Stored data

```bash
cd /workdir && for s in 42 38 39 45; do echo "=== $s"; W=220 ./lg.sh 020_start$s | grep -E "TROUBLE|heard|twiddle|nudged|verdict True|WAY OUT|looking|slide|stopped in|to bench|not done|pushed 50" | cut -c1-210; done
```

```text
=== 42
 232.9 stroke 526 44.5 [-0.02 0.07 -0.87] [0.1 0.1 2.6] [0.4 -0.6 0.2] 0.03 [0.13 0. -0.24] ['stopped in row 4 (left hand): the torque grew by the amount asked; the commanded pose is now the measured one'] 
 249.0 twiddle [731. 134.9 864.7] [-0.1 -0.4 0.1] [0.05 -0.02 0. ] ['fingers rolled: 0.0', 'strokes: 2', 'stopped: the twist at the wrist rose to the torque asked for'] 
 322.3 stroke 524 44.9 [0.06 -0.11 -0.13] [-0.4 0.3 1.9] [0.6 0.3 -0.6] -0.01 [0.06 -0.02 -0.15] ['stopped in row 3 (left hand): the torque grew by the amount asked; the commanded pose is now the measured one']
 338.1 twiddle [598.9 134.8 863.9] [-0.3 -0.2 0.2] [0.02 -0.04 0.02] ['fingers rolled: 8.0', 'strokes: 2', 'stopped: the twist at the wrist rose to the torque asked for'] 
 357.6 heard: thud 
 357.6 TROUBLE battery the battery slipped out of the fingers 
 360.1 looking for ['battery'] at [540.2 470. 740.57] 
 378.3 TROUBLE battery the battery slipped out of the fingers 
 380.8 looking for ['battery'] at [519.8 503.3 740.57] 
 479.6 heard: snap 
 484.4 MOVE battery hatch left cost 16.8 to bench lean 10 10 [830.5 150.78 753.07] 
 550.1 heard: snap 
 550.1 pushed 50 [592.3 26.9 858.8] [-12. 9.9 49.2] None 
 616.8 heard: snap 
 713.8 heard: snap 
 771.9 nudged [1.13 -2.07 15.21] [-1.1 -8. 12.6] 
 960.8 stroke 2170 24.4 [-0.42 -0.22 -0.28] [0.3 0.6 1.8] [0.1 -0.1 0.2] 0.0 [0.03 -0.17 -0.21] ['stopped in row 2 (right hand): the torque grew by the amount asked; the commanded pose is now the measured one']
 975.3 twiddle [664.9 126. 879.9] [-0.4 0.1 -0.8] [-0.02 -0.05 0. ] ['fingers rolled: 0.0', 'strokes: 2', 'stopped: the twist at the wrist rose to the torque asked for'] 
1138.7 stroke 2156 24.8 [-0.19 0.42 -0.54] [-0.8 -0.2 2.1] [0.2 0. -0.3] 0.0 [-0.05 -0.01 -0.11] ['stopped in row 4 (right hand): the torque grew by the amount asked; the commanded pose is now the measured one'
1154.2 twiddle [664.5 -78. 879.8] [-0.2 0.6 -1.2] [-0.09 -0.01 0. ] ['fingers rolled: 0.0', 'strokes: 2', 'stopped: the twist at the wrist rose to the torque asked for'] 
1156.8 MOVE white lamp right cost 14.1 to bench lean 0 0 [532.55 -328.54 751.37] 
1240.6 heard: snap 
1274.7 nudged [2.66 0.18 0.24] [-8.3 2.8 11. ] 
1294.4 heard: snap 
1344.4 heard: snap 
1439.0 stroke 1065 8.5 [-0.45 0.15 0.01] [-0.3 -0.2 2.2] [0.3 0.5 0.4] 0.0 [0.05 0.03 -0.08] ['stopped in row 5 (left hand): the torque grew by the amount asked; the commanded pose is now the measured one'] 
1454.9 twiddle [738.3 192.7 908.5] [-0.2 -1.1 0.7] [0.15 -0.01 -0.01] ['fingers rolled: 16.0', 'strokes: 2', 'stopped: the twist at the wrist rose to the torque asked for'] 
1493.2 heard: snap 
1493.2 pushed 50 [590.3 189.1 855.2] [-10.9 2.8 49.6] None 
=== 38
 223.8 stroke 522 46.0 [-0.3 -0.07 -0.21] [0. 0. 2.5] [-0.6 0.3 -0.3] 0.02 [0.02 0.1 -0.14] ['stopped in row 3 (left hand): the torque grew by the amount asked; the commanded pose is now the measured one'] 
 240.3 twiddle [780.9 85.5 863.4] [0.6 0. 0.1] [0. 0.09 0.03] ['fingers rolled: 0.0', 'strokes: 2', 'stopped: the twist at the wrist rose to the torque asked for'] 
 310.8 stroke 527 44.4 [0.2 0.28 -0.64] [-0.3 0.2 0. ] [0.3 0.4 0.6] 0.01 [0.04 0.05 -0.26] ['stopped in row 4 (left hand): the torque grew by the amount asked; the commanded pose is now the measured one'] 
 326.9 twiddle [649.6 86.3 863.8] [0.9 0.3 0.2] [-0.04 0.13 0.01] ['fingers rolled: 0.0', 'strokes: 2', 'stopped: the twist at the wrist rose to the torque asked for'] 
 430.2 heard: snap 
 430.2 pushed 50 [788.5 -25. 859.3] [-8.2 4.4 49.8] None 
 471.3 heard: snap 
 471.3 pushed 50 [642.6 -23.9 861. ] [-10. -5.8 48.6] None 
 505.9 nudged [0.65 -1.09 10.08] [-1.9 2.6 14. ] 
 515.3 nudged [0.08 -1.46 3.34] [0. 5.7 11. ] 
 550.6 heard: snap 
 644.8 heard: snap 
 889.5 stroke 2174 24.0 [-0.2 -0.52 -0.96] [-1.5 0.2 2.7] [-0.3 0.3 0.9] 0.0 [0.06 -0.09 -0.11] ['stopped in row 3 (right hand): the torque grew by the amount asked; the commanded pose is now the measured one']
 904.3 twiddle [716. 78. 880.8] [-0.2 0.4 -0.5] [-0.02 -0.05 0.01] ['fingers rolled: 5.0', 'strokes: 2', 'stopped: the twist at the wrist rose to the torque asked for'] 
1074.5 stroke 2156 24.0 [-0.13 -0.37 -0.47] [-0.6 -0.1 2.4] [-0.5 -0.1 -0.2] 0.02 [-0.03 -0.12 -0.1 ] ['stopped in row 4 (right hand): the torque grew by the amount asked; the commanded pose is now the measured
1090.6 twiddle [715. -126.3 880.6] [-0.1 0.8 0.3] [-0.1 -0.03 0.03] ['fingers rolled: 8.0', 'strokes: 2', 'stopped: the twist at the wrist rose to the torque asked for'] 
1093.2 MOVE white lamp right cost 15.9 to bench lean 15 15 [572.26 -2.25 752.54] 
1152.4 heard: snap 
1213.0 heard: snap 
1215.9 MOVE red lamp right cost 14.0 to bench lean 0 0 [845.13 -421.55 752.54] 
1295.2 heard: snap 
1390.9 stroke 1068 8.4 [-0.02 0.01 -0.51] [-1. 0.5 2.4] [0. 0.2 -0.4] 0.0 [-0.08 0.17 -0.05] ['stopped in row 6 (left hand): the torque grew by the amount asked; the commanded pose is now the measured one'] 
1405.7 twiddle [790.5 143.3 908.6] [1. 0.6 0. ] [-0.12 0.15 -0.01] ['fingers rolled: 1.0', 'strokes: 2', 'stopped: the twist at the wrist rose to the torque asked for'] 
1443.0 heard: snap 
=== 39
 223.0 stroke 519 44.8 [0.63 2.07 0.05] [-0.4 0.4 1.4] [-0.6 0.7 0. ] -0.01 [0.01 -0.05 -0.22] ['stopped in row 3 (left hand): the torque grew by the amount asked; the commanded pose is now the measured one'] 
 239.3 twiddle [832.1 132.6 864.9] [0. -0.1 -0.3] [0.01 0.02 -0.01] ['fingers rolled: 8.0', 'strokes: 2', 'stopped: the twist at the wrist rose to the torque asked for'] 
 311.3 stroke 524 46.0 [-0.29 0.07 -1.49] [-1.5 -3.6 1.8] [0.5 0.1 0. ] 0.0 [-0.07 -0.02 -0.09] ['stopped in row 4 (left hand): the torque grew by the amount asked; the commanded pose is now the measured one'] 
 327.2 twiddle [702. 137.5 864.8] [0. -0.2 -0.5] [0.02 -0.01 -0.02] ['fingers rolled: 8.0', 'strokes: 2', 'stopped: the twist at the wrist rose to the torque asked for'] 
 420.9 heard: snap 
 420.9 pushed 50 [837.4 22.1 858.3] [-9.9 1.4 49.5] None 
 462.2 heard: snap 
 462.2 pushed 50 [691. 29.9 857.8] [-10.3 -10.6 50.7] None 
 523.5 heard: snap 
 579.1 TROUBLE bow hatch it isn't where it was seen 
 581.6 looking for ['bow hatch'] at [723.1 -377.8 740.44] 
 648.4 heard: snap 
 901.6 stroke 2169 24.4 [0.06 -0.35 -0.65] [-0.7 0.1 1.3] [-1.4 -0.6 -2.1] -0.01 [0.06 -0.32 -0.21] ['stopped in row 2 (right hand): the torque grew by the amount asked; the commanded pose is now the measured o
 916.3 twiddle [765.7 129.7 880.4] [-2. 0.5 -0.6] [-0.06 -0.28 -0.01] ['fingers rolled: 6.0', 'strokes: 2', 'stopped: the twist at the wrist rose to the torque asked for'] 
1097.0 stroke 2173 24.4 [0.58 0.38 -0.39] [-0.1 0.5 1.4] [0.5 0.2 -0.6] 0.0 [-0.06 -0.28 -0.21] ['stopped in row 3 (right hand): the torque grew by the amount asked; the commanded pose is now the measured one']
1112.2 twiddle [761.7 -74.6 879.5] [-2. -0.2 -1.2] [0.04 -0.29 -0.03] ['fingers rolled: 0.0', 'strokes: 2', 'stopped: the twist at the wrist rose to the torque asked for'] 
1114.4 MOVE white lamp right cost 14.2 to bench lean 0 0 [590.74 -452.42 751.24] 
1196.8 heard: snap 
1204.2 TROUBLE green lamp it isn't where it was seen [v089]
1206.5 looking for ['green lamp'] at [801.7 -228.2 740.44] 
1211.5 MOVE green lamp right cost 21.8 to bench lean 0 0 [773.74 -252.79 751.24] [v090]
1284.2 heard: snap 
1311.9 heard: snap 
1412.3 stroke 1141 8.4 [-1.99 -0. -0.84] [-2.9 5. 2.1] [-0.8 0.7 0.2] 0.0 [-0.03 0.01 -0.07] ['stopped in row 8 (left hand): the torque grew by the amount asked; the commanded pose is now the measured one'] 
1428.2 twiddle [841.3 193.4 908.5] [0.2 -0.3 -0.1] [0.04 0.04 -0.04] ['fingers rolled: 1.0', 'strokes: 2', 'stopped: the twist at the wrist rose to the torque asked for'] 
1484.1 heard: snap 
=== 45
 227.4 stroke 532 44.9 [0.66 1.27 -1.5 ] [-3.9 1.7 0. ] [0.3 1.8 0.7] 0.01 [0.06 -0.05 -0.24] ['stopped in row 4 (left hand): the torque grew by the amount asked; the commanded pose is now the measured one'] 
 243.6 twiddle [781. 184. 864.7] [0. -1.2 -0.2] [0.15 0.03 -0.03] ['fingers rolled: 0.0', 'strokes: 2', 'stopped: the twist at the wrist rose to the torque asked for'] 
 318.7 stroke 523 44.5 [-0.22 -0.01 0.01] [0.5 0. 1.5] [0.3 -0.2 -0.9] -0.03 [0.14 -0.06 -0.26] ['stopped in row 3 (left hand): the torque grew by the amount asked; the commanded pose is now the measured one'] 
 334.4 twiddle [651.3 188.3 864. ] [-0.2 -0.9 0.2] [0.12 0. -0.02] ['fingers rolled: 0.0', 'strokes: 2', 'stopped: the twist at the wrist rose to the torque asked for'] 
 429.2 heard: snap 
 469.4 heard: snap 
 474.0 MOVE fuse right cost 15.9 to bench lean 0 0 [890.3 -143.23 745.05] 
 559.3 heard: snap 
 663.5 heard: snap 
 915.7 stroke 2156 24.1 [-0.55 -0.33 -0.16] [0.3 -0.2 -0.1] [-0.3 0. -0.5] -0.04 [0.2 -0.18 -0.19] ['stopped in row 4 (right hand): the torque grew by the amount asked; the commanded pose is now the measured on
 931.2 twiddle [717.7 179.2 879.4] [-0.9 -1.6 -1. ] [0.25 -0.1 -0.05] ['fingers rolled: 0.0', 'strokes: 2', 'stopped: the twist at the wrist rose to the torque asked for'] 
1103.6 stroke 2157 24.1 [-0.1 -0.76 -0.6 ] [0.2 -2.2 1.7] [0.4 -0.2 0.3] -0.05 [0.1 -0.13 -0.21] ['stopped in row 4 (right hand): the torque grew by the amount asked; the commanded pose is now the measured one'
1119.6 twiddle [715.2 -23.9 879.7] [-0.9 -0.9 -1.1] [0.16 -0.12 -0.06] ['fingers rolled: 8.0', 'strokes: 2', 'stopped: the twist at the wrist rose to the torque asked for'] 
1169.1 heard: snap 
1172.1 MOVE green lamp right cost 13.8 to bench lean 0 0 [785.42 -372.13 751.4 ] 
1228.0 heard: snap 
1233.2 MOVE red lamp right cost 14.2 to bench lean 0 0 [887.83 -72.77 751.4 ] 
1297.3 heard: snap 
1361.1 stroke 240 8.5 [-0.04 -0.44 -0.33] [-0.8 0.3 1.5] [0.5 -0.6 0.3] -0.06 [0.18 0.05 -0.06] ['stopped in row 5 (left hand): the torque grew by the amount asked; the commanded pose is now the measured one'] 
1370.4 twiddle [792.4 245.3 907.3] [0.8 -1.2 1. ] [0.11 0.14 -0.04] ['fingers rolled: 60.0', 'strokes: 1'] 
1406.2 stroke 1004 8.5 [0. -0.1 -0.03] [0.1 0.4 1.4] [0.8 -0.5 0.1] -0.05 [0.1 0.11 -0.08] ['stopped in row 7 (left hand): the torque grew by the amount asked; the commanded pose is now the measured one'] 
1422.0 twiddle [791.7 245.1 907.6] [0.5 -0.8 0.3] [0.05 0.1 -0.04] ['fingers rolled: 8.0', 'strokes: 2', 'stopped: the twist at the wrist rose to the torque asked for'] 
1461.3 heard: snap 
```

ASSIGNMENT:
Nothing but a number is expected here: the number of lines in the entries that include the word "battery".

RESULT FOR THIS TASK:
5